I Kissed The Boss - Page 84

“Still. He should have had the balls to break up with you properly over it not being the right thing for the both of you. Not just take the easy way out like a damn coward.”

“So now you know,” she said softly, eyes closed.

The weight hadn’t left her heart like she thought it would. It was worse, that pain, the burden of grief. She doubted it would ever go away. People were wrong. Talking didn’t help. It didn’t fix anything at all.

CHAPTER 14

Callie

“You did what?” There weren’t many times Chantara was shocked. She was one of those live life to the fullest type of people and little surprised her. She wasn’t exactly wild. Well, maybe most people would call her that.

“Yeah. I told him.”

“Everything? About- about the miscarriage?”

“And about Ben.”

Chantara wiped sleep from her eyes. “Jesus. I thought when you rolled in at four in the morning you were going to have something to tell me about getting laid for a change.”

“Oh, we did have sex.”

“And after you told him? You told Matt Hilbert things you wouldn’t even tell your own family?”

“I guess that I did.”

“After you had sex.”

“Yes, that’s pretty much right.”

“Hold on. I need to make us some coffee.” Chantara flew around the kitchen, gathering the things she needed to put on the dark roast she loved. “So, you told him everything, everything?”

Callie could really use a stiff cup of something black and bitter. Maybe she could scald herself back to reality. “Yes. Pretty much.”

“Why would you do that? Tell him, I mean? You haven’t even really told your family what went on with Ben.”

A heaping spoonful of grounds was dumped into a filter, followed by another. The filter was placed in the machine and the on switch was pushed. Chantara did this weird thing where she always had the thing filled up with water and ready to go for the next time she used it.

“Honestly, I don’t know. I- maybe it was the sex. I felt- screwed up after. He was the one who started it and I had my guard down. I felt- all soft inside or something.”

“Definitely the hormones. Or the orgasms. How many were there?”

Despite everything, Callie had to bite back a smile. Typical Chantara. There was no one else on earth she could talk to like she was; with her guard down and her heart wide open. “Four,” she admitted.

“Four? Holy shit. Mr. Hilbert is a demon in the sack. Good god, you kissed the right guy that night, that’s for sure.”

“Please, don’t call him that. And I might have kissed the right guy. The orgasms might have been good. Really good. But that’s it. He started asking me questions about where I came from and I just- I told him. It just kind of came out. I thought it would make me feel better about the whole thing. About Ben and everything too. It didn’t. I still feel exactly the same way. Talking doesn’t fix things. It only ruins it.”

“What?” Chantara’s eyes softened. “I’m sorry. I- that sucks. It’s really shitty. Maybe you should see a therapist or someone professional who can actually help.”

“No. I didn’t before and it’s probably too late now. I’m just going to carry this around with me forever.”

“That’s terrible. I didn’t honestly realize it was still that bad. I- I thought it just kind of went away with time and got easier to bear. And Ben- well that guy was a prick. Good riddance.”

“I’m over Ben.”

“Are you?”

Am I? Callie stared at the slow drip of the coffee, making its way down into the pot below. It seemed infinitesimally slow. “I’m over Ben,” she said carefully. “But not over what he did. I think we both know that. It’s why I haven’t been with anyone else. I don’t trust them.”

“But it’s different with Matt?”

“No. No, it’s not. I should never have slept with him. I should never have kissed him. Good god, he’s my boss. How much more inappropriate can I be? Which is why I’m quitting. As of this morning.”

“What? No!” Chantara’s blinked eyes that were red-rimmed from lack of sleep. “You can’t! I’ll be all alone there again. I love working with you. So what if you slept with him? It’s not like he’s going to tell anyone. He won’t want a sexual harassment suit on his hands.”

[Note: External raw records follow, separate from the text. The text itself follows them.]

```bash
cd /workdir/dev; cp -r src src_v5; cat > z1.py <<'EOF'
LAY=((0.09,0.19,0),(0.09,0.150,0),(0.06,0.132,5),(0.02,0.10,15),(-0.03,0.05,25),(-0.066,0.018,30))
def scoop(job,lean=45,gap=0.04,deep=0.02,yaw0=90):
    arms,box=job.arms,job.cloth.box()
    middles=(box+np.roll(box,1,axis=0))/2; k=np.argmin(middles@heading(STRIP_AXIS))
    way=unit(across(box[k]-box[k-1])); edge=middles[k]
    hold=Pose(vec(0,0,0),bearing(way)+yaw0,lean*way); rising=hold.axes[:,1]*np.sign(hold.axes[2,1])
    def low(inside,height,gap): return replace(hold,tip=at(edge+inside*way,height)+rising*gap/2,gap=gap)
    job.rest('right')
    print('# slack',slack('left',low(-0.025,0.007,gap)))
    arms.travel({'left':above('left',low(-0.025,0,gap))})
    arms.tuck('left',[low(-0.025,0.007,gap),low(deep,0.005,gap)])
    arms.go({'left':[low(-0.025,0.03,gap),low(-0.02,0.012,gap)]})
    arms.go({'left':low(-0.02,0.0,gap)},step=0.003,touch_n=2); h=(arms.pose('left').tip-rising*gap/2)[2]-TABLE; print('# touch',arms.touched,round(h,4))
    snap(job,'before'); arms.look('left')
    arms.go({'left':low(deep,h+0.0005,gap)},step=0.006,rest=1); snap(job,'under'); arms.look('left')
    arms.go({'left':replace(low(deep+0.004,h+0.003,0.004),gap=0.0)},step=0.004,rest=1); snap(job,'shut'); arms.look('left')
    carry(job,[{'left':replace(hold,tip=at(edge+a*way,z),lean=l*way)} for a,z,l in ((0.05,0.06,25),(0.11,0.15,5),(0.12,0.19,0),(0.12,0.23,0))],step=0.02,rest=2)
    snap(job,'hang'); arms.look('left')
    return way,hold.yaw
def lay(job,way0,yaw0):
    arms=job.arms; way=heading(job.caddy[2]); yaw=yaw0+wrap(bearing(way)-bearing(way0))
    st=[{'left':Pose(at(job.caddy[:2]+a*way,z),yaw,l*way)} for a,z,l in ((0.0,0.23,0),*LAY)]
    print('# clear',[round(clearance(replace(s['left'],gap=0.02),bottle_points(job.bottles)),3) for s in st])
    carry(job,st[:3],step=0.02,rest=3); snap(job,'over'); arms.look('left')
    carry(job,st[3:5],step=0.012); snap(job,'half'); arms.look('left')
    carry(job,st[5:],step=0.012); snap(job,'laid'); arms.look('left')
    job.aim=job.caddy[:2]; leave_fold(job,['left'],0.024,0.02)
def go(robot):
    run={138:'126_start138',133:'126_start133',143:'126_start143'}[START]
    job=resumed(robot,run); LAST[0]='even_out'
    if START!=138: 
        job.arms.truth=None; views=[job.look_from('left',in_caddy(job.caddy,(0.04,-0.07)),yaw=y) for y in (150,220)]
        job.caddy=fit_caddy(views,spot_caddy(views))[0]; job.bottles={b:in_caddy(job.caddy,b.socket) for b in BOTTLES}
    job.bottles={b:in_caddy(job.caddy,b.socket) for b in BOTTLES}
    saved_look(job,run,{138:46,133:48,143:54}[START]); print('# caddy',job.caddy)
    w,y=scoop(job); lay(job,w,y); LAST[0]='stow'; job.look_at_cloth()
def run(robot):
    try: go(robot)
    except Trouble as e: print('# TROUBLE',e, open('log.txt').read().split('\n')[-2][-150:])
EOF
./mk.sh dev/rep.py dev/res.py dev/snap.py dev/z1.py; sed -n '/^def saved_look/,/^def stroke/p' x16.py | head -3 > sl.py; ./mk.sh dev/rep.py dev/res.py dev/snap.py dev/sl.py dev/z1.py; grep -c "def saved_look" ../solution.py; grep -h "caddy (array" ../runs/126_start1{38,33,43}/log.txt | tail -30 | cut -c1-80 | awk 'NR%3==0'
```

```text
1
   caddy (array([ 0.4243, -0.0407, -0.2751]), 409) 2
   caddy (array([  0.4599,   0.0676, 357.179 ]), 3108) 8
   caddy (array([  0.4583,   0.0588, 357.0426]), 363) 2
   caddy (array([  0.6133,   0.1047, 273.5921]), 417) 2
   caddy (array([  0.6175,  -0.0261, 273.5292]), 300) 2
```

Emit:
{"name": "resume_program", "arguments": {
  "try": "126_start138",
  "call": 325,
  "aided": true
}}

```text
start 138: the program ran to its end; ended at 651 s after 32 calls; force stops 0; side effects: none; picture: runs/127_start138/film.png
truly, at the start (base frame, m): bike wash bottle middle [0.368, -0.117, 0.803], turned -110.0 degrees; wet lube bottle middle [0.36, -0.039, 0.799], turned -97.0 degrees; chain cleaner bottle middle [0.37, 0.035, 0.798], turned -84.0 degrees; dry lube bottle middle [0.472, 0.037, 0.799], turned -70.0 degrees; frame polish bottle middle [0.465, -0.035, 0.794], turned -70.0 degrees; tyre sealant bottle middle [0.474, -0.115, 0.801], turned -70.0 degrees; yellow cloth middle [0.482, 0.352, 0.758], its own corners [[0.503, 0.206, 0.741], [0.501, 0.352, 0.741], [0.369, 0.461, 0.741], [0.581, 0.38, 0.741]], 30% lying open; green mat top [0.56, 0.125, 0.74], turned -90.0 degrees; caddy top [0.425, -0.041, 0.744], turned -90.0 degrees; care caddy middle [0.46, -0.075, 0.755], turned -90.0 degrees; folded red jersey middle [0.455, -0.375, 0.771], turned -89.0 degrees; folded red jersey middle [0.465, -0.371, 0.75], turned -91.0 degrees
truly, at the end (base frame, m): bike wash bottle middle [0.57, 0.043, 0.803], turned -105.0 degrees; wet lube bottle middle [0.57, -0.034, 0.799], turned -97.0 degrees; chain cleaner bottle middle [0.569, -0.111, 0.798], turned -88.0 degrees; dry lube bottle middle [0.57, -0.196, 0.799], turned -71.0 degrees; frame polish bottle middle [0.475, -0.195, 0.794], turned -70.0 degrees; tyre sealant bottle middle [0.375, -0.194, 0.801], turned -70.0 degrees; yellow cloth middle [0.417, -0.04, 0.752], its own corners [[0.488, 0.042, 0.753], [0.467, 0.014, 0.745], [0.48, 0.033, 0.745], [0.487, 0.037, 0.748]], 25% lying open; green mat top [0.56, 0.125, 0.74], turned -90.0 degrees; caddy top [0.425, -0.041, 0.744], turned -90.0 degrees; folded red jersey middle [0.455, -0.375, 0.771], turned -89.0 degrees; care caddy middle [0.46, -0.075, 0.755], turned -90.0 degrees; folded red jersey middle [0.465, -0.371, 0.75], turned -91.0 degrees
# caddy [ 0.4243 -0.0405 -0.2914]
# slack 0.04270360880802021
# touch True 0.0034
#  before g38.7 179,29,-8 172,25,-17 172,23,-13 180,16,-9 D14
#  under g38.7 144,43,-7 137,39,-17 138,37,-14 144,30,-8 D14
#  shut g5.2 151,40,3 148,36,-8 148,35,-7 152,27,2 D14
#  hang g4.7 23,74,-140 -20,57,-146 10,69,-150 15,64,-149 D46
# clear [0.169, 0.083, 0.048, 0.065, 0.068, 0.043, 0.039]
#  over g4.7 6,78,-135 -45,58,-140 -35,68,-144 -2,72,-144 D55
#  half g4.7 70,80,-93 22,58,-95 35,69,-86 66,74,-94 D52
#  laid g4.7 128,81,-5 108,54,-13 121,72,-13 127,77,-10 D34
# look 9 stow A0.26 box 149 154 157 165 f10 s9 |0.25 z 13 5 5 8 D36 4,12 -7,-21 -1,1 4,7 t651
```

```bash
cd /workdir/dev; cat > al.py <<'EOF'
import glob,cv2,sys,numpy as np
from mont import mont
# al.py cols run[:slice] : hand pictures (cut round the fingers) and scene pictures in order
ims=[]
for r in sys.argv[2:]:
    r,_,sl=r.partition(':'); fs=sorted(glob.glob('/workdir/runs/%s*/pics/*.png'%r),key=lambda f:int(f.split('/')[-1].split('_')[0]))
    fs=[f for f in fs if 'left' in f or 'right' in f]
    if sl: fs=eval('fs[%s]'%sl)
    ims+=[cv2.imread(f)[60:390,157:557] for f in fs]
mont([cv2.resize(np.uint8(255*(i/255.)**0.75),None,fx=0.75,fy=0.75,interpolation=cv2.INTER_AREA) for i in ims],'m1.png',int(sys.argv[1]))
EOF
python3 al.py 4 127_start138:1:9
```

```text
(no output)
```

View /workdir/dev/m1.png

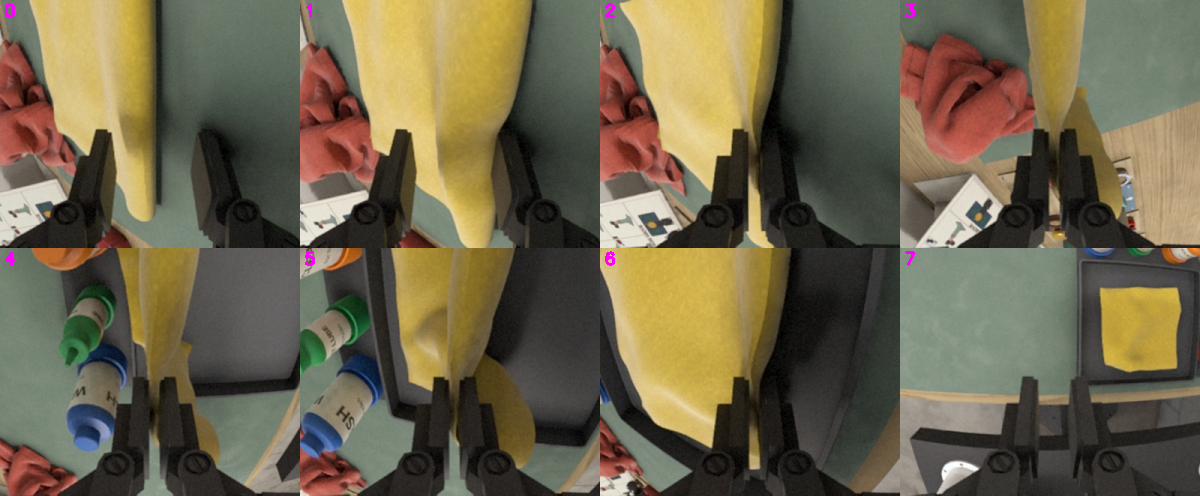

“It’s not that. It’s that I told him everything about- well. You know. I shouldn’t have. I just- I knew that I was going to do it right after I slept with him. Quit. I can’t face going back there and seeing him after I- well it’s going to be so awkward. You can’t sleep with someone and just pretend it never happened.”

Finally, the coffee was ready. Chantara poured two mugs and handed one over. Callie took it gratefully. She held it between her palms, even though the heat was scorching. That little burst of pain felt good. It was something else to think about other than the shit that was going on in her head at the moment. Her head and her heart. She wasn’t sure which one was worse.